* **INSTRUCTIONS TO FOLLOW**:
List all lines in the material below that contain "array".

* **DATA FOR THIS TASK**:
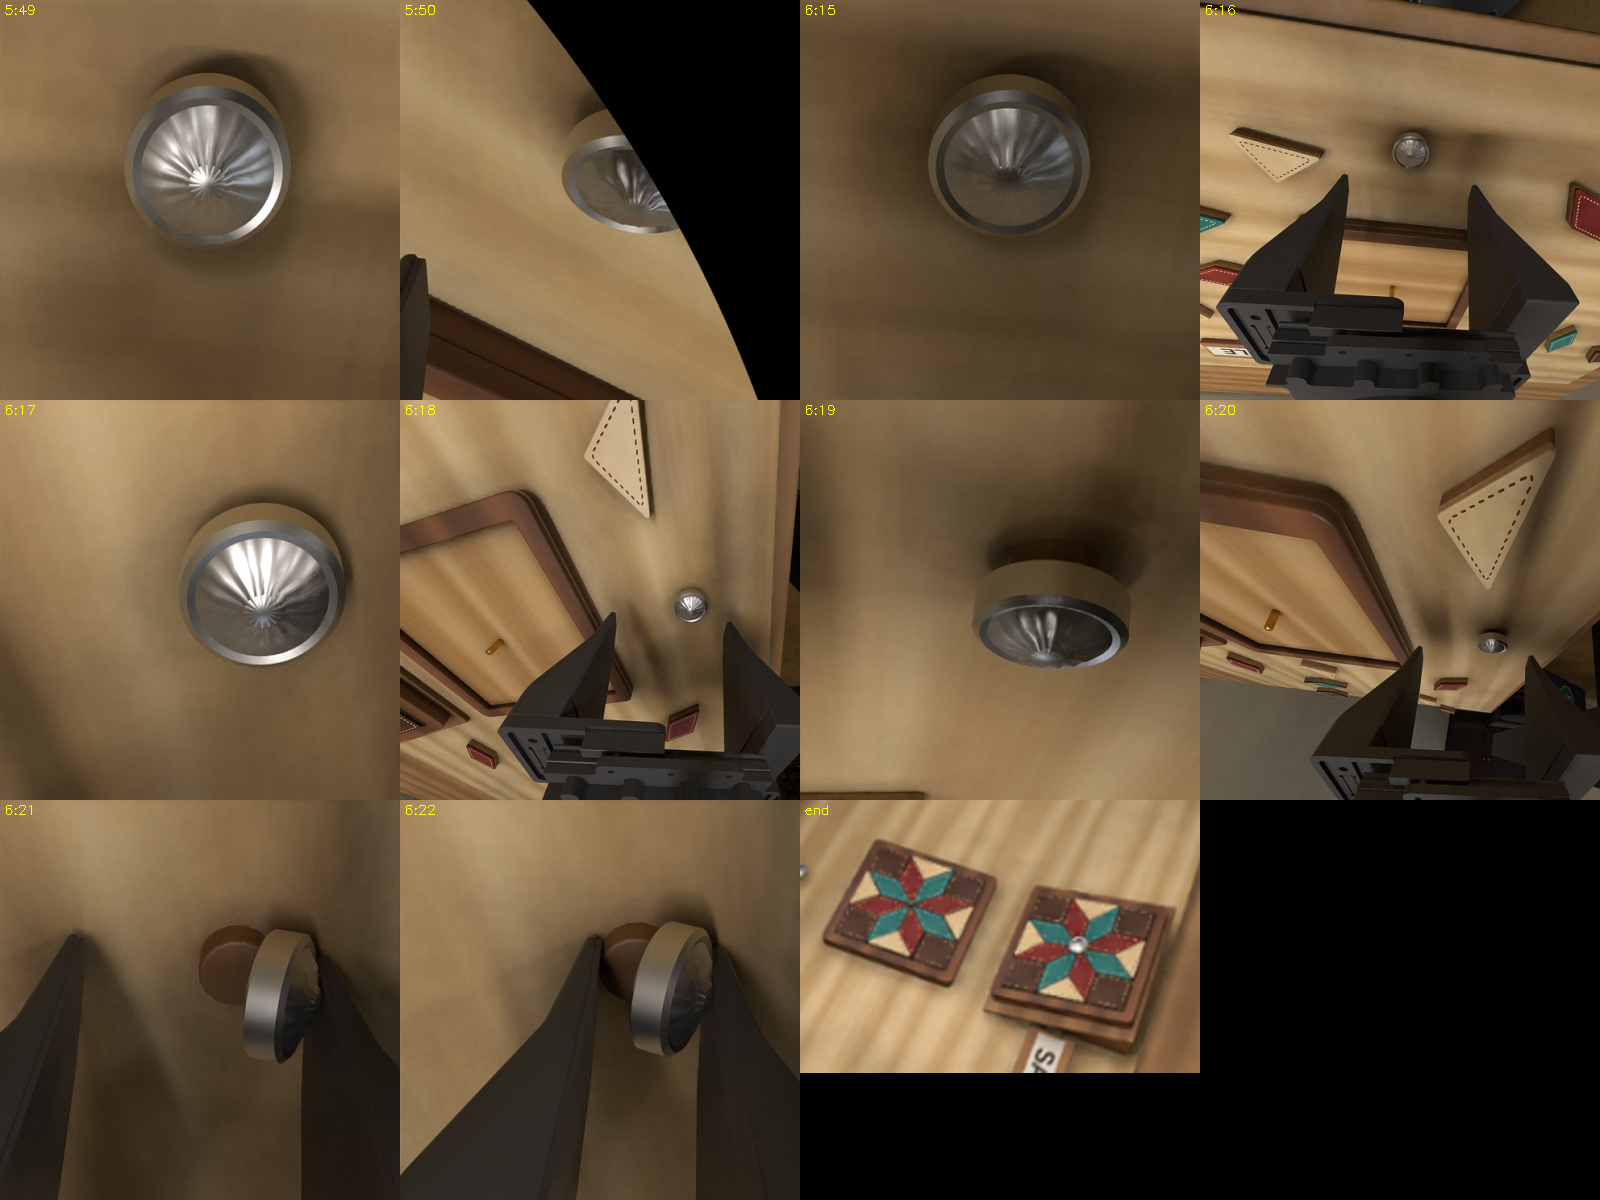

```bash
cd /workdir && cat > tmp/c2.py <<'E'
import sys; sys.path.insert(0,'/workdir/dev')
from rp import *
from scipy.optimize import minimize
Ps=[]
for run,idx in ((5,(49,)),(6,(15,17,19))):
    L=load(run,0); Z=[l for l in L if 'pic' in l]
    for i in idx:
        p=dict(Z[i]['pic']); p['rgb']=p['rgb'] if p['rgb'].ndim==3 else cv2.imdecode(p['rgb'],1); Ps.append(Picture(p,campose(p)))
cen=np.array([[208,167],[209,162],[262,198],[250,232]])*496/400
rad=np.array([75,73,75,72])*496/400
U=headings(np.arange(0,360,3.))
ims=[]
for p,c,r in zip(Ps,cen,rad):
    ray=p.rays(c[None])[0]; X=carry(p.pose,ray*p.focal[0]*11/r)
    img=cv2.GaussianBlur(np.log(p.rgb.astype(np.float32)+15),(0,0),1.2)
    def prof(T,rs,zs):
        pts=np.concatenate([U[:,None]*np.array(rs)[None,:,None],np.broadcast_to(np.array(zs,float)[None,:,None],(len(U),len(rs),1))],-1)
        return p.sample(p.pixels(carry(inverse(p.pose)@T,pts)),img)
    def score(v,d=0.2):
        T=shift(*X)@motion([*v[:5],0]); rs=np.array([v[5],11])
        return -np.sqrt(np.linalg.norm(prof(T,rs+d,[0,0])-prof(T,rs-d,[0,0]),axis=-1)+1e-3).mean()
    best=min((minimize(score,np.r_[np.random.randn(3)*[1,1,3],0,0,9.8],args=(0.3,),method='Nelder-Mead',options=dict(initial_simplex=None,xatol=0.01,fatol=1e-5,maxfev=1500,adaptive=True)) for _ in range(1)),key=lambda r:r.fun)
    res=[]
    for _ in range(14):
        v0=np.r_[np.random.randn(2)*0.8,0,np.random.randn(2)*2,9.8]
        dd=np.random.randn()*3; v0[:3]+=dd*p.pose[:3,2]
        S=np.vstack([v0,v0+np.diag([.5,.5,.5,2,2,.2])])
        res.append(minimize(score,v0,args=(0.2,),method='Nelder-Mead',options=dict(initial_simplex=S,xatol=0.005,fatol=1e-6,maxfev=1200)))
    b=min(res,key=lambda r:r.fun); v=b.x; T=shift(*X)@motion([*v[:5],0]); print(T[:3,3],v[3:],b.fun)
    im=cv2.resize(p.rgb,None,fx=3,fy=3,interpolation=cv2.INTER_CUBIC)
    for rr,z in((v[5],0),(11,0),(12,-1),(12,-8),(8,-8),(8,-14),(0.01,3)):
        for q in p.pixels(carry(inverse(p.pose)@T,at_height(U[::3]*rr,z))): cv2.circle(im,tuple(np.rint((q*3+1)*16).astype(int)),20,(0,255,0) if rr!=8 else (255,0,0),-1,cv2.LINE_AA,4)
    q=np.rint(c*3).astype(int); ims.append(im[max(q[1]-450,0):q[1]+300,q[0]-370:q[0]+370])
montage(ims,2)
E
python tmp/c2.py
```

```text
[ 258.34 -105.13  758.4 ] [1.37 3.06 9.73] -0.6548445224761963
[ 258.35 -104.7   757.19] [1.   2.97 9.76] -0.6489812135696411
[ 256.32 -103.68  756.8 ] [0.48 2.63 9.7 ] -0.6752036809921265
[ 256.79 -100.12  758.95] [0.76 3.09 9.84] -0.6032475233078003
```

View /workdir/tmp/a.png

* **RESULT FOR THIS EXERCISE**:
cen=np.array([[208,167],[209,162],[262,198],[250,232]])*496/400
rad=np.array([75,73,75,72])*496/400
        pts=np.concatenate([U[:,None]*np.array(rs)[None,:,None],np.broadcast_to(np.array(zs,float)[None,:,None],(len(U),len(rs),1))],-1)
        T=shift(*X)@motion([*v[:5],0]); rs=np.array([v[5],11])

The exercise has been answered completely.